③ Non farm growth is between 150000 and 200000 (probability 40%). This situation is basically consistent with market expectations. Xiaomo's own prediction is to create 150000 new job opportunities and maintain an unemployment rate of 4.3%. Considering the strong trend in labor supply and the weak demand for labor, this situation will be more in line with the Federal Reserve's expectation of a 50 basis point interest rate cut at its September meeting. Even if the data ultimately falls within the upper limit of this forecast range, JPMorgan believes that given weak labor demand and the apparent control of core inflation, the Federal Reserve will cut interest rates by 50 basis points in September. Overall, the S&P 500 index is expected to rise by 0.75% -1.25% under this scenario.
④ Non farm growth between 50000 and 150000 (probability 25%): As the market quickly adapts to higher recession risks, the direct market response is expected to be negative. Given the risk position on Tuesday, the market's response to this non farm event may be more calm than before. The market will quickly form an expected synergy around a 50 basis point interest rate cut, with the biggest downside risk being the market's acceptance of claims of economic recession/growth panic. Overall, the S&P 500 index is expected to decline by 0.50% -1.00% under this scenario.
⑤ Non farm growth is below 50000 (probability 5%). This is another tail risk scenario, as non farm payroll has not fallen below 100000 since December 2020. This will immediately trigger a new round of concerns about economic growth, and we may begin to fully anticipate a 50 basis point rate cut in September, with the possibility of introducing an expectation of a 75 basis point rate cut. In this situation, as with past interest rate cut cycles, the market may assume that the United States has fallen into recession, so buying the first rate cut is not cost-effective. Overall, the S&P 500 index is expected to decline by 1.25% -2.00% under this scenario.
Similar to JPMorgan Chase, Goldman Sachs' stock trading department has also made different scenario estimates for the impact of non farm activities. The prediction of this line is as follows:
Non farm>; 250000: The S&P 500 index rose by 0.5% -1%;
Non farm 200000 to 250000: S&P 500 index rises by at least 1%;
Non farm 150000 to 200000: S&P 500 index rises by 0.25% -0.5%;
Non farm 100000 to 150000: The S&P 500 index fell by 0-0.5%;
Non farm; 100000: The S&P 500 index has fallen by at least 1%.

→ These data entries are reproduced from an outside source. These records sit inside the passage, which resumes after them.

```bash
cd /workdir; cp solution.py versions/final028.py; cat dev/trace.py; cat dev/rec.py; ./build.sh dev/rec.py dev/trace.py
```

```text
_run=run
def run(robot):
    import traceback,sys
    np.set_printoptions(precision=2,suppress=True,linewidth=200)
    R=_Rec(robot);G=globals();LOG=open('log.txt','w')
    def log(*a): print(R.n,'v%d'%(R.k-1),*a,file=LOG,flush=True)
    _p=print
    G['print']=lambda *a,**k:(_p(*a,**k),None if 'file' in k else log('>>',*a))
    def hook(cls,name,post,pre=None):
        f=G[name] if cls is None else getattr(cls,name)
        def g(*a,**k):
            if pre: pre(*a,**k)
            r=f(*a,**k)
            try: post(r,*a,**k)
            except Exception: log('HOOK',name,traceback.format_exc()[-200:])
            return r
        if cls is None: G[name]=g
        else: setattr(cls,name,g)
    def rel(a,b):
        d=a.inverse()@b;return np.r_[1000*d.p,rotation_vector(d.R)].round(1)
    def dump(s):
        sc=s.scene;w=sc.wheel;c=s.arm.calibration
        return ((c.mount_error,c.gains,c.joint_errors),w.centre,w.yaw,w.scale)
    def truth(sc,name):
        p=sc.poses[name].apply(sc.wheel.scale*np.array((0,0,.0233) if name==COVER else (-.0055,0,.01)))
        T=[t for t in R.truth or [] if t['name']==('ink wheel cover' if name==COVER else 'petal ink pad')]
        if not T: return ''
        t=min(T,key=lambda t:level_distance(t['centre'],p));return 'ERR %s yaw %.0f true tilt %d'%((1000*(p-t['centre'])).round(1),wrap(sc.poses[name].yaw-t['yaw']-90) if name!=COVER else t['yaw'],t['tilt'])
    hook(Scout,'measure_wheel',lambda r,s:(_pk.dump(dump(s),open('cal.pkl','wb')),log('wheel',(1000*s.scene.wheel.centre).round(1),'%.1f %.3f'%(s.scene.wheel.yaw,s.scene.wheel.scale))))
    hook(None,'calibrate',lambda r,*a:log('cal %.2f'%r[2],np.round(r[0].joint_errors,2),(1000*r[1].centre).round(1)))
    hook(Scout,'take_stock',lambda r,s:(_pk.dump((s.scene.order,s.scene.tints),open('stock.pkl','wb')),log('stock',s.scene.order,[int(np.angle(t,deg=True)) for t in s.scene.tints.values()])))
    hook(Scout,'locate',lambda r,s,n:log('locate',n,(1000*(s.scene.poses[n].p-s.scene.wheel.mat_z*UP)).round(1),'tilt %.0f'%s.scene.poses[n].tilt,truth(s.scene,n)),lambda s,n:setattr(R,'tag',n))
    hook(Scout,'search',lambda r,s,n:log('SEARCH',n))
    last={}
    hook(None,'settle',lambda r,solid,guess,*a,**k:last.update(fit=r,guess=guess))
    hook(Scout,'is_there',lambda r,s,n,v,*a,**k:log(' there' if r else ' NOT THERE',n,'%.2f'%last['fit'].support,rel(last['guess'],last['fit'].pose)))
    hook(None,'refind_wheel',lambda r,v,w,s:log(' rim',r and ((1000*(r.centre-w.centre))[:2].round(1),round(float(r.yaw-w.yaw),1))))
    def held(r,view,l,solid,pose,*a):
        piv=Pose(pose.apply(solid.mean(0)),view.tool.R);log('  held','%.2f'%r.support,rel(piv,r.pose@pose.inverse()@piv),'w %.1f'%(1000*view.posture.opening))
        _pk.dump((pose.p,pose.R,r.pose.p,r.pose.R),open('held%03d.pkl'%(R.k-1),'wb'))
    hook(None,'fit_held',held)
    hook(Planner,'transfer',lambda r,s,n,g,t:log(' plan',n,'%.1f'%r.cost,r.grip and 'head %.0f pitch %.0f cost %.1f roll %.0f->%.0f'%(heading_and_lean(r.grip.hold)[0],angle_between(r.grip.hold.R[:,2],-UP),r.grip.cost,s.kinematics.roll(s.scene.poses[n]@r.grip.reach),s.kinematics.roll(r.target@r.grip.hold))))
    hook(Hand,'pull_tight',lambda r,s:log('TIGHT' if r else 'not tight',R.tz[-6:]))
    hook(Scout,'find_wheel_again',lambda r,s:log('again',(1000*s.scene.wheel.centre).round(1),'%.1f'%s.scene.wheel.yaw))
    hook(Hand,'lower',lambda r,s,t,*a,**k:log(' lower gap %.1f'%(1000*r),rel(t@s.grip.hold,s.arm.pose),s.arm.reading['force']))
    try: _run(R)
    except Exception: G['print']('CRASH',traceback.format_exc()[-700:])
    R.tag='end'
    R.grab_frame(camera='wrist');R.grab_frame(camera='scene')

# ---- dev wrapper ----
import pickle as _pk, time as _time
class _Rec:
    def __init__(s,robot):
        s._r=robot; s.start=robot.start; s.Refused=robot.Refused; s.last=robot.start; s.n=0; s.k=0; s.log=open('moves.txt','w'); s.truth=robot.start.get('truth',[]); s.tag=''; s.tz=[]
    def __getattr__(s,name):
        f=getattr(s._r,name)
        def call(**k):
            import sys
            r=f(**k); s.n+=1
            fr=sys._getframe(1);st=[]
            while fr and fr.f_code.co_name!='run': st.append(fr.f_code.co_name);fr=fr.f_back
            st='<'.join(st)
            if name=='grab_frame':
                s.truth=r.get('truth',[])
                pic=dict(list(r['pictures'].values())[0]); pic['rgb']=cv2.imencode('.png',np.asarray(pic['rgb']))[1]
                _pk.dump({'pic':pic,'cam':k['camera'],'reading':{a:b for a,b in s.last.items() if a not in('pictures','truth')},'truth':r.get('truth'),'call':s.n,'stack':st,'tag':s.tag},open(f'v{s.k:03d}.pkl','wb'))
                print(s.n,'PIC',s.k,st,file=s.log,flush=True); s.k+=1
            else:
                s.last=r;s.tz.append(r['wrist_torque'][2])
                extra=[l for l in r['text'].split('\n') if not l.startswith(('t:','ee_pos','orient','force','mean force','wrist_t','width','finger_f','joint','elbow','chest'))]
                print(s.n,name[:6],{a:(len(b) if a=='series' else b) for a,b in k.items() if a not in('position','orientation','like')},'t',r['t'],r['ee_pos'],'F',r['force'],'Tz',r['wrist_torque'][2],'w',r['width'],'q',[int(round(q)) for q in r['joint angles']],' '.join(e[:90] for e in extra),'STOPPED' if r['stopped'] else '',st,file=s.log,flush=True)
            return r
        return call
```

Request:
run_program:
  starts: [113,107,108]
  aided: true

The treasury bond trading department of Goldman Sachs also reminded investors to pay attention to the unemployment rate, and believed that this would have the following impact on the rate cut of the Federal Reserve in September:
The unemployment rate is 4.19% or lower=as long as the number of employed people is positive, there will be a 25 basis point interest rate cut in September;
The unemployment rate is between 4.20-4.29%. If the number of employed people exceeds 150000, there will be a 25 basis point interest rate cut in September; If the number of employed people is less than 150000, the interest rate will be reduced by 50 basis points;
The unemployment rate will be cut by 50 basis points in September if it is 4.30% or higher.